The celebrant looks uncertain for a moment, glancing between us with the expression of someone trying to decide whether this falls within the bounds of normal human behavior. Then she shrugs, clearly deciding that she’s seen stranger things in her line of work.

“Well, I’ve certainly performed ceremonies for couples with... unique preferences. Each relationship has its own dynamic. I’ve received both your birth certificates, and I’ll mail the marriage certificate to the address you provided within three business days.”

Carlo makes a strangled noise behind the gag, and I feel a surge of pride at my own efficiency.

Actually, it was surprisingly easy once I knew how.

I’ve always known Carlo’s full name, and I figured out his date of birth because I know how old he is and that his birthday is May 5th.

I also know he was born here in London. I even know which hospital because one time, at a dinner party, he mentioned that he was giving a donation.

That information, together with fifteen pounds, is enough to order a birth certificate from the General Register Office in England.

“Shall we begin?” the celebrant asks, consulting her notes again and adjusting something on her computer screen.

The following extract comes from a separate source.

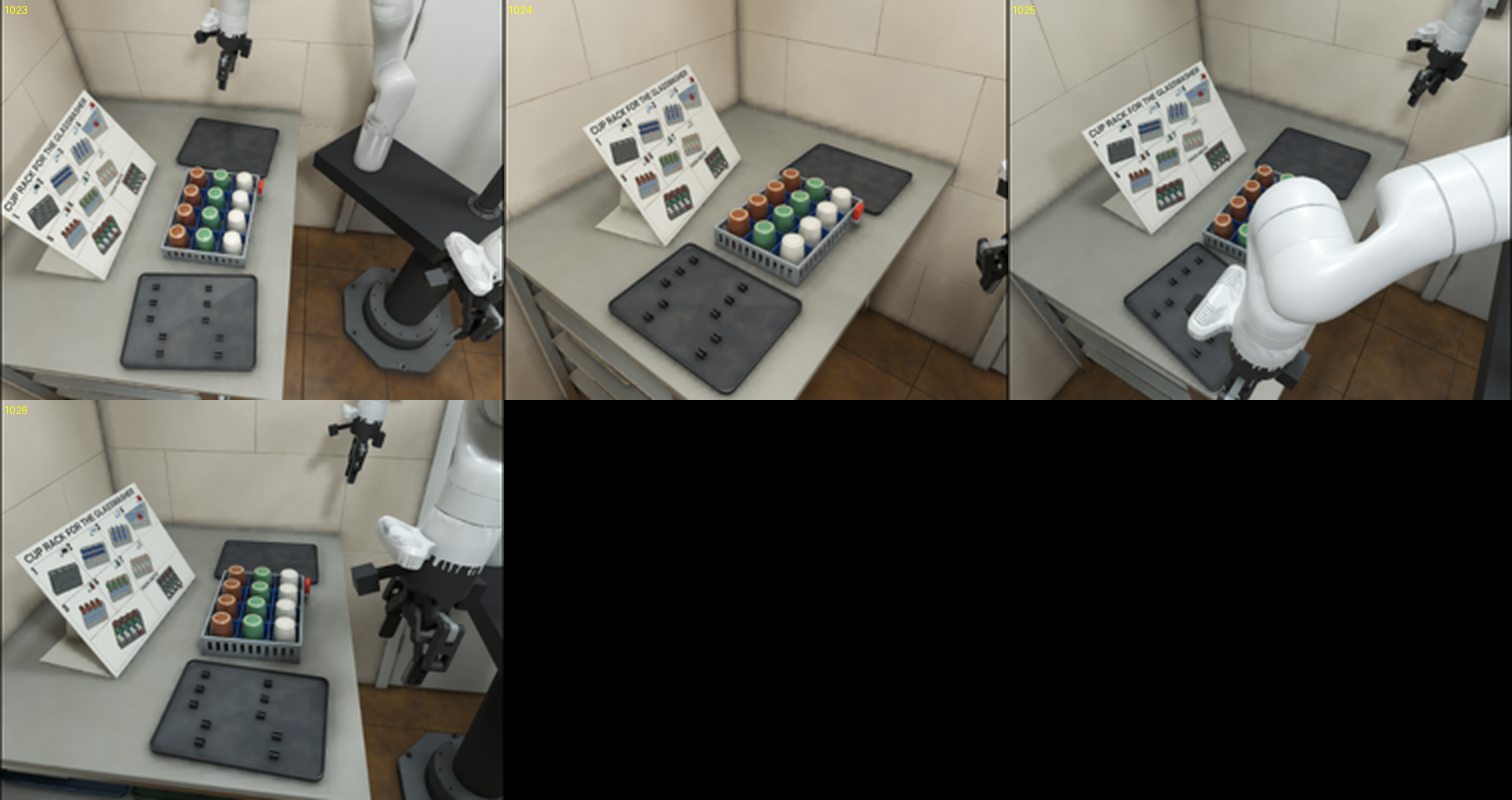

“Please,” I say, my voice breathy with excitement and barely contained emotion. “We’ve been waiting for this moment for so long.”

She starts with the standard opening, her voice taking on the formal cadence of someone who’s performed this ritual hundreds of times.

She talks about love and commitment and the sacred bond of marriage, about two souls choosing to walk through life together.

I hang on every word, my heart swelling with each phrase.

This is really happening. Carlo and I are really getting married.

The words wash over me like music, like poetry, like everything beautiful I’ve ever read about love and devotion. This is what I’ve been dreaming of since I was sixteen years old, sitting in family dinners and watching Carlo across the table, imagining a day when he would be mine forever.

“Marriage is not just a legal contract,” the celebrant continues, “but a spiritual and emotional bond between two people who choose to share their lives, their dreams, their futures. It’s about trust, respect, communication, and above all, love that transcends all obstacles.”